The report also finds women continue to lag behind men in pay and workforce participation. Women are more likely to live in poverty than men. Women are opening more businesses, but sales from those businesses are stagnating.

Holman said many women have yet to experience the benefits of the growing, startup-friendly New Orleans leaders like to tout. It is important to recognize that disparity, she said.

"Women's stories are not always the same as men's stories," Holman said.

Here are highlights from the Tulane report.

The city's share of female workers has stayed the same.

About 52 percent of workers in New Orleans were women in 2000, compared with 50.7 percent.

But fewer women are participating in the workforce.

Men and women participated in the labor force at nearly the same rate before Katrina, or about 75 percent. Female participation has since fallen, as has the unemployment rate for women -- indicating fewer women are actively looking for jobs. The share of women in New Orleans not in the labor force and not actively looking for a job rose from 9 percent in 2005 to 19 percent in 2014.

And women are now more likely to live in poverty.

About 30 percent of women in New Orleans live in poverty, up from 27 percent prior to Katrina.

The wage gap between men and women has gotten worse.

Among full-time workers, women's median income in 2014 was $36,367, or about 79 percent of what men made -- higher than immediately after Katrina, but lower than in 2009. Looking at all workers, the wage gap between white men and women was worst for black women (50 percent) and Hispanic women (63 percent).

The pay gap also widened between white men and women in New Orleans. White women earned nearly as much as white men in 2005 (95 percent). That fell to 79 percent in 2014.

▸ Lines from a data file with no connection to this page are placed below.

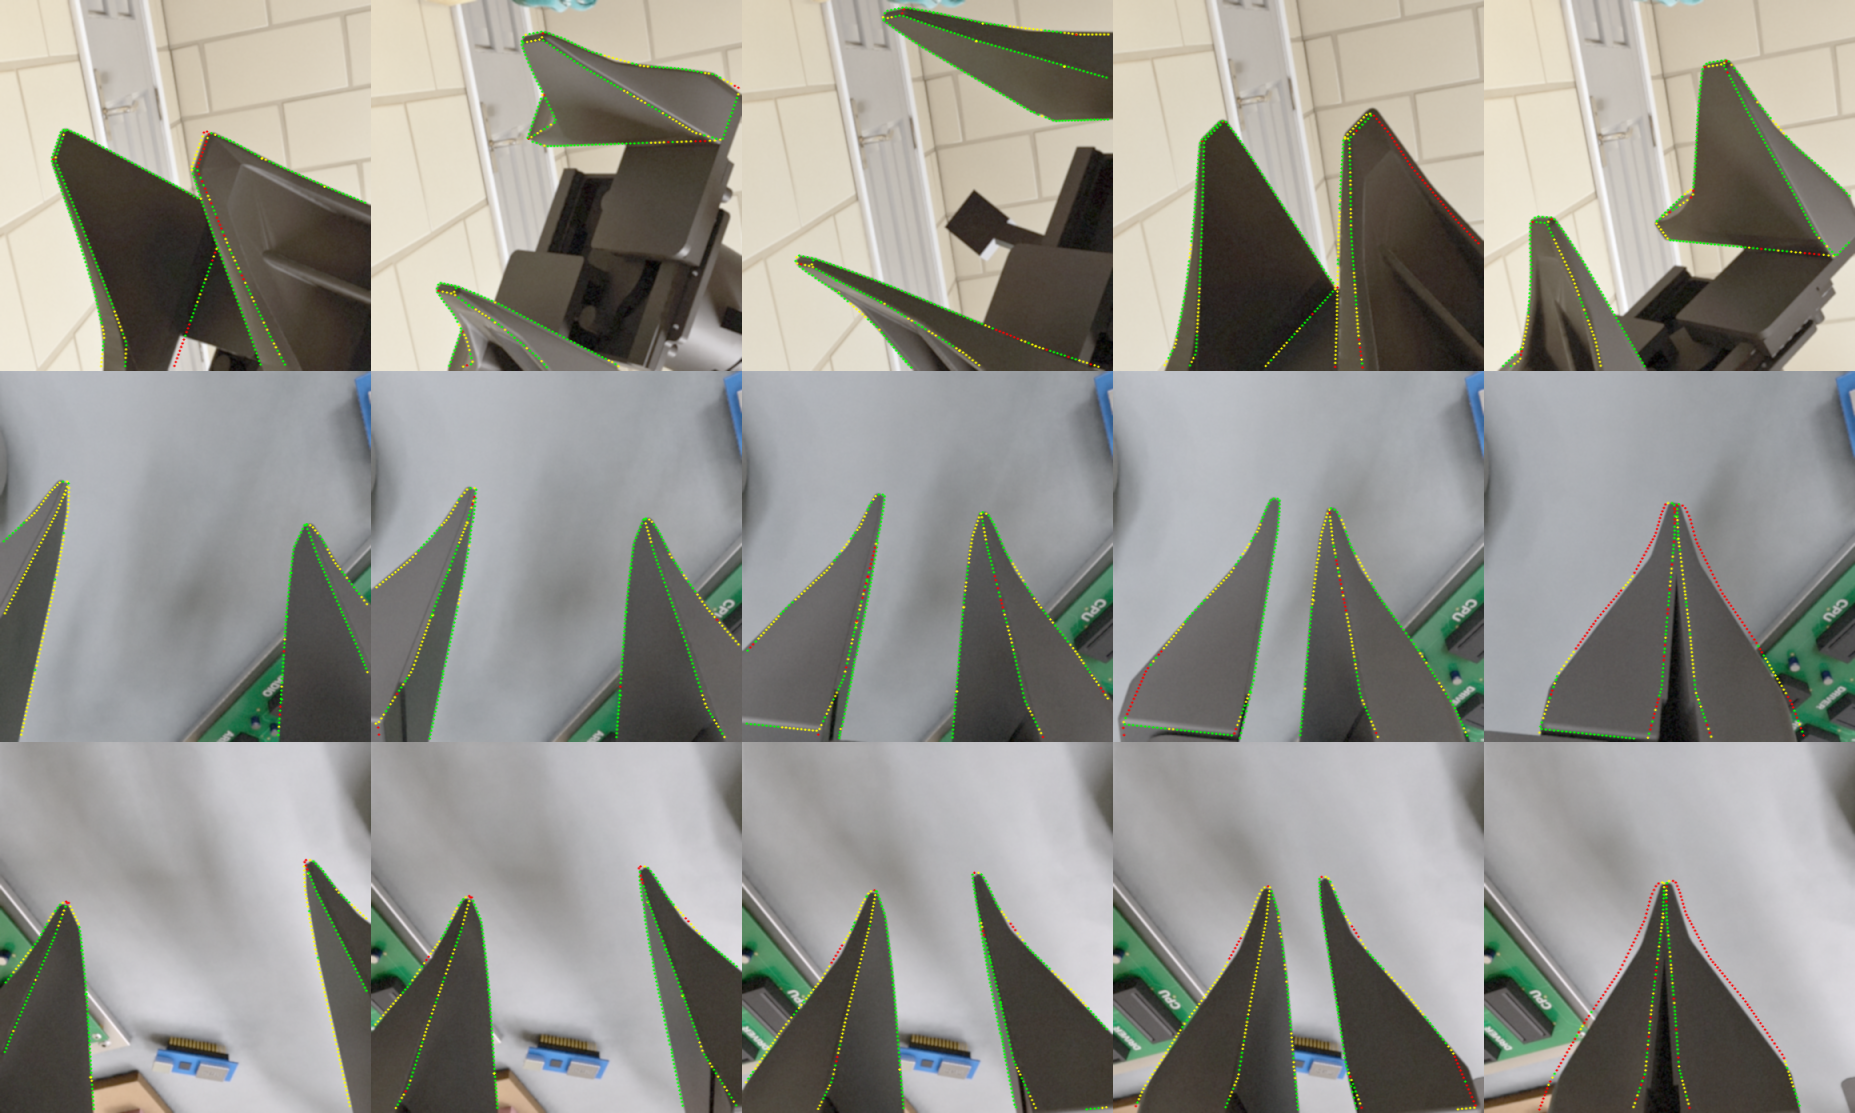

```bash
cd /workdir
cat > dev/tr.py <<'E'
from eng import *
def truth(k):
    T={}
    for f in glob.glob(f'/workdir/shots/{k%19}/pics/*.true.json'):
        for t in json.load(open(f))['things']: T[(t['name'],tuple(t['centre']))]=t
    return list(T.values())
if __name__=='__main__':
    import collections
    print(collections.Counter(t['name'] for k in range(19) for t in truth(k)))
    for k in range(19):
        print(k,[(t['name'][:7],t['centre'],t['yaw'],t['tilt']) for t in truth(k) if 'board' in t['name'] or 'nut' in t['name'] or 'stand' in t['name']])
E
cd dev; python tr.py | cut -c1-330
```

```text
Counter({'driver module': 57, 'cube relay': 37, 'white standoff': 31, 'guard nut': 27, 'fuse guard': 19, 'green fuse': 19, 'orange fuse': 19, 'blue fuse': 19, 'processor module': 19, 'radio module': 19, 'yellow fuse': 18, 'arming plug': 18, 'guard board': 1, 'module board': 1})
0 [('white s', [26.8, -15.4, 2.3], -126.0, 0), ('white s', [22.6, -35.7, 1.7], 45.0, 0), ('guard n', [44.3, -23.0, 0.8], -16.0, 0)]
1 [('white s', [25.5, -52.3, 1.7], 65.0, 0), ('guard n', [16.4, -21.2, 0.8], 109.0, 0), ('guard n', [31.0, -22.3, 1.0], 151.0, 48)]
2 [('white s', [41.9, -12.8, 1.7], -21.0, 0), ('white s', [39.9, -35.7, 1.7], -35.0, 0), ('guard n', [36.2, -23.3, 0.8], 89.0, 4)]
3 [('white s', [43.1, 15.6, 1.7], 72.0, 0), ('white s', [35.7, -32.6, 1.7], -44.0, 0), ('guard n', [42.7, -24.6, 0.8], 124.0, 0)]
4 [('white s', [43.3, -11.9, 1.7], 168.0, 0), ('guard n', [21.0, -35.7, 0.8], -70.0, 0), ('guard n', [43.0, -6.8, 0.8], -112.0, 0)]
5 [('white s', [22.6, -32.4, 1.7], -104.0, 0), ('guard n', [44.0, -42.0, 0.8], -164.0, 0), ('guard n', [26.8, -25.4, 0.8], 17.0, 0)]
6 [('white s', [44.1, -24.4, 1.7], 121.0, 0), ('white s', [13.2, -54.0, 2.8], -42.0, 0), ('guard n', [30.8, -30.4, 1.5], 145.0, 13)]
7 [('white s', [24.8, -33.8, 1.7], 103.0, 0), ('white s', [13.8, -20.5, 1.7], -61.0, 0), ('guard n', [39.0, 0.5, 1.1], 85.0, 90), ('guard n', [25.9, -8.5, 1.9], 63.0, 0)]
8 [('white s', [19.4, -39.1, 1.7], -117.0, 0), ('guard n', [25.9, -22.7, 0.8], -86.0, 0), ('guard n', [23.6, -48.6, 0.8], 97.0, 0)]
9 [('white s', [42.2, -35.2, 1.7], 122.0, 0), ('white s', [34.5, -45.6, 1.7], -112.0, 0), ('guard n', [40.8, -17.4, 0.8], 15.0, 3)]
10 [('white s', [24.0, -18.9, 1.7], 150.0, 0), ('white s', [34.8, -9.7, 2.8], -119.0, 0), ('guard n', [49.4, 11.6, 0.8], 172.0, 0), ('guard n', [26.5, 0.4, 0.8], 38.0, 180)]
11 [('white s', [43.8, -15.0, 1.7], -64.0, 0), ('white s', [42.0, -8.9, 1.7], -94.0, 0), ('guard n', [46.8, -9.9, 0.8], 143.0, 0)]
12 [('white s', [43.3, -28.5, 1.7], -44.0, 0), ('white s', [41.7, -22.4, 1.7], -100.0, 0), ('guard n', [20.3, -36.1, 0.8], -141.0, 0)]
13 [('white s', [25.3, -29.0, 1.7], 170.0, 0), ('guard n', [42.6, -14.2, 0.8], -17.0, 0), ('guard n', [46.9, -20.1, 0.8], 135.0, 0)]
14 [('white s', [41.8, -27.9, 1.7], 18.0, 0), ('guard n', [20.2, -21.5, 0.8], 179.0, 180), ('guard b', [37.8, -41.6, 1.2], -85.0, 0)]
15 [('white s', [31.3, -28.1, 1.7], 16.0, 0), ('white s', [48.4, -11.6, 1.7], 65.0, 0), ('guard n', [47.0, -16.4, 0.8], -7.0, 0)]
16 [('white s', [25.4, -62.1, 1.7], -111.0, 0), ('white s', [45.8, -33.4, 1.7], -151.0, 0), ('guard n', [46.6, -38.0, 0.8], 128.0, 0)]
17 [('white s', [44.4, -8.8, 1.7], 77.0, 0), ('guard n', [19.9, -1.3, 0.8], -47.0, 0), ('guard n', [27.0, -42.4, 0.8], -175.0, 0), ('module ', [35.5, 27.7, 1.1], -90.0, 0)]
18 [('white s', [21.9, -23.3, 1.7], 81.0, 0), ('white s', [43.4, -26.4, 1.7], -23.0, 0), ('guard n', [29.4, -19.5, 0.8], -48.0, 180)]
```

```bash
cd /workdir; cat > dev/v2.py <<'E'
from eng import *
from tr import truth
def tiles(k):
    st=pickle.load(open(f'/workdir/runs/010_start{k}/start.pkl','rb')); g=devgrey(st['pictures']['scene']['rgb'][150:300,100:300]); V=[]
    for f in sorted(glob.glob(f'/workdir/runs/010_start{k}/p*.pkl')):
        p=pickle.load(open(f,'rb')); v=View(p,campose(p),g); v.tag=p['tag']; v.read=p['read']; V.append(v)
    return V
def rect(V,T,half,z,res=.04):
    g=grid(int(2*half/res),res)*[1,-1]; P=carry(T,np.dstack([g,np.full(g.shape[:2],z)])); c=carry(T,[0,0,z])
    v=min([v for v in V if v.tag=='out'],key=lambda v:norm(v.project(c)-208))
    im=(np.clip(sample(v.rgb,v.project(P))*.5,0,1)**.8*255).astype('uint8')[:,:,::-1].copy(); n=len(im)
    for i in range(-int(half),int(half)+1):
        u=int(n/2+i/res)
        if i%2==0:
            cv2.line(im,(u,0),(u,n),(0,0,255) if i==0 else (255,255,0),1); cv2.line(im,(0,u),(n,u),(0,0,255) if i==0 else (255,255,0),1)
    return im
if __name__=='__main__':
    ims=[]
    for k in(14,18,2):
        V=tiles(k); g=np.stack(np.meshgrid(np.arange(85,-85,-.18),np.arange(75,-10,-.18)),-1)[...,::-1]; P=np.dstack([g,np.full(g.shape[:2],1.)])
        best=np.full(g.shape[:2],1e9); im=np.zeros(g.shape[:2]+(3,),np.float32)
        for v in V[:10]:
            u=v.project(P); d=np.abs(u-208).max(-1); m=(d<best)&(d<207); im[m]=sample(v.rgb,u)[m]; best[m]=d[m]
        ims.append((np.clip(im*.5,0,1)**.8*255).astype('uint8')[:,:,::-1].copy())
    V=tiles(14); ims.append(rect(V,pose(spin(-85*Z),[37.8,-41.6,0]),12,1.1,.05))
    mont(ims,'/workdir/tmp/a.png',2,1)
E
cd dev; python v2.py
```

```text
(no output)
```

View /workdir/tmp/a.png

Women are earning as much as men in some jobs -- but they tend be low paying.

Women are closing in on what men are paid in sales and office administrative jobs as well as in food preparation, but median annual wages for those jobs were $22,314 and $16,025 respectively. An exception was management, business and financial jobs, where women earned $44,536 a year, or $2,695 more than men.

New Orleans has more homeless women.

Women made up 39 percent of the city's homeless population in 2014, up from 27 percent in 2011. The report notes local initiatives often target homeless populations that skew male, including a city partnership to end homelessness among military veterans in the city.

More women own businesses, but sales are not growing.

Women owned 37 percent of businesses in metro New Orleans in 2012, up from 28 percent in 2002. Sales by women-led firms have not grown at the same rate, however. They made up just 3 percent of sales, receipts and value of shipments in 2012, a decrease from 2002.

Childcare costs are skyrocketing.

The median annual cost of childcare for an infant in Orleans Parish was $6,500 in 2012, up 31 percent from 2005. The report says rising childcare costs could be driving down workforce participation among women with young children, which fell from 77 percent in 2009 to 70 percent in 2014.